Film history would have been very different had that been allowed. But a series of Alien movies was not on his mind as he built another fantastic world, a future Los Angeles, for his next movie, Blade Runner (1982). Alien had made its mark: it was the year’s sixth highest-grossing movie in the U.S. (Star Trek: The Motion Picture and The Amityville Horror were also in the top ten), the second biggest grosser worldwide (the Star Wars-inspired 007 adventure Moonraker was No. 1), and the winner of the Best Visual Effects Oscar. It continues to inspire knockoffs, like this year’s Life. One of the earliest and better ones is the Roger Corman-produced Galaxy of Terror (1981), starring the late Erin Moran. On a frugal budget its production designer and second unit director, James Cameron, conjured impressively Alien-like atmosphere. Five years later, The Terminator (1984) under his belt, Cameron awoke Ripley from cryosleep and sent her into war, for Aliens (1986). First-time director David Fincher (The Social Network) killed her in Alien 3 (1992); she was revived, part-alien herself, in Alien: Resurrection (1997). The aliens fought their competition at Fox, the Predators, in comic books and two movies. 

With neither Ripley nor Predators in the cast, the aliens debuted, sort of, in Scott’s Prometheus (2012), which endeavors to explain, via a new exploration of the galaxy, the origin of the gigantic “Space Jockey” seen in Alien. “The keen fan will recognize strands of Alien’s DNA, so to speak, but the ideas tackled in this film are unique, large and provocative,” Scott said. And, for this “keen fan,” muddled and confused. While Scott isn’t directing the forthcoming Blade Runner 2049, it’s obvious that Blade Runner was as much on his mind as Alien as Prometheus was written and rewritten—the central character linking the two films is the android David (Michael Fassbender), twinned in Alien: Covenant with a newer model, Walter. (Alien has humor; Alien: Covenant, in-jokes.) The Alien side of the new installment, in which creatures besiege the unsuspecting crew of a ship sent to populate a new world, the Covenant, is exciting, if unsurprising. (We can suspend disbelief, but not memories of seven other films.) Of the Prometheus side, well—I can only hope that the director of Thelma and Louise (1991), the Oscar-winning Gladiator (2000), and The Martian (2015) will find his way back home. 

But maybe Prometheus detractors like me are overthinking it.

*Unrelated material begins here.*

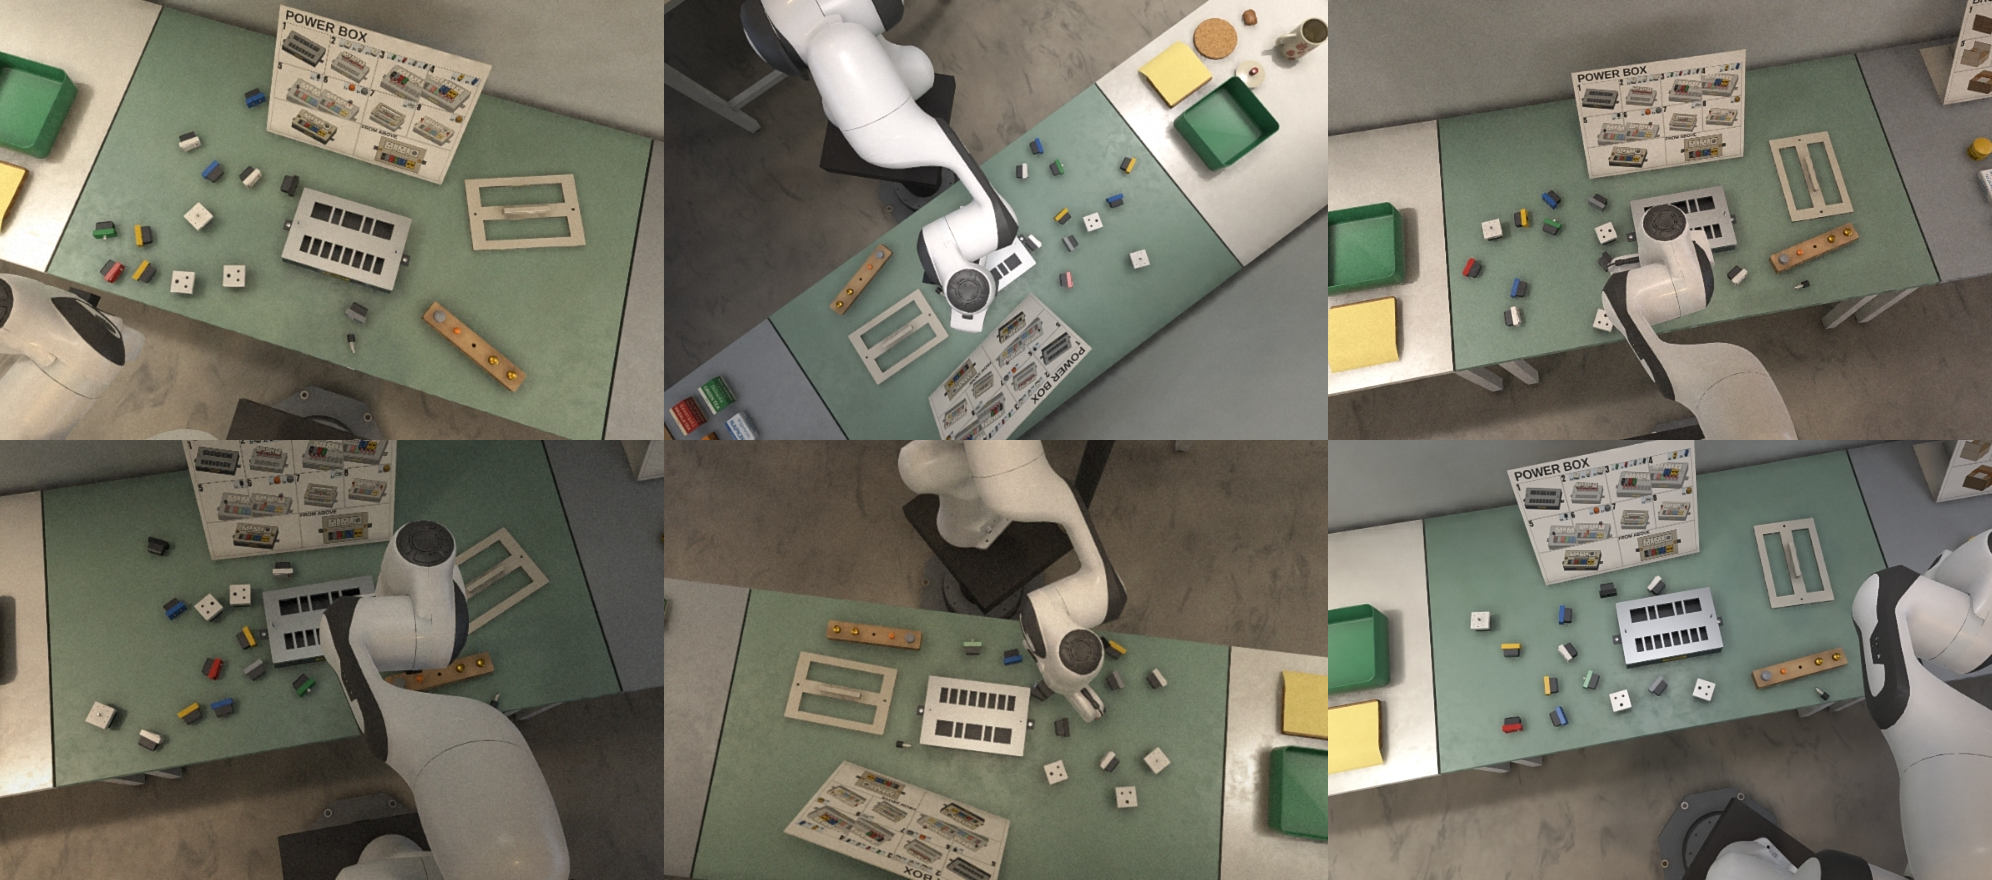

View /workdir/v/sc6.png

Rather than go full-on digital, Alien: Covenant uses plenty of practical effects, and has that spooky, smoky texture of its predecessors in spades. “I wanted to really scare the shit out of people,” he told The Guardian recently. “My day job is to be an entertainer. Some of it is art, but fundamentally I entertain—never forget that.” And I wouldn’t bet against him finishing his grand mosaic, which may definitively fuse the universes of Alien and Prometheus. As he told me when I interviewed him for Moviemaker magazine in 2006, “I love the process. Even when I go on holiday I’m still reading and writing, and thinking about film. People used to say that I’m a workaholic but that’s not true. What is true is that I adore it.”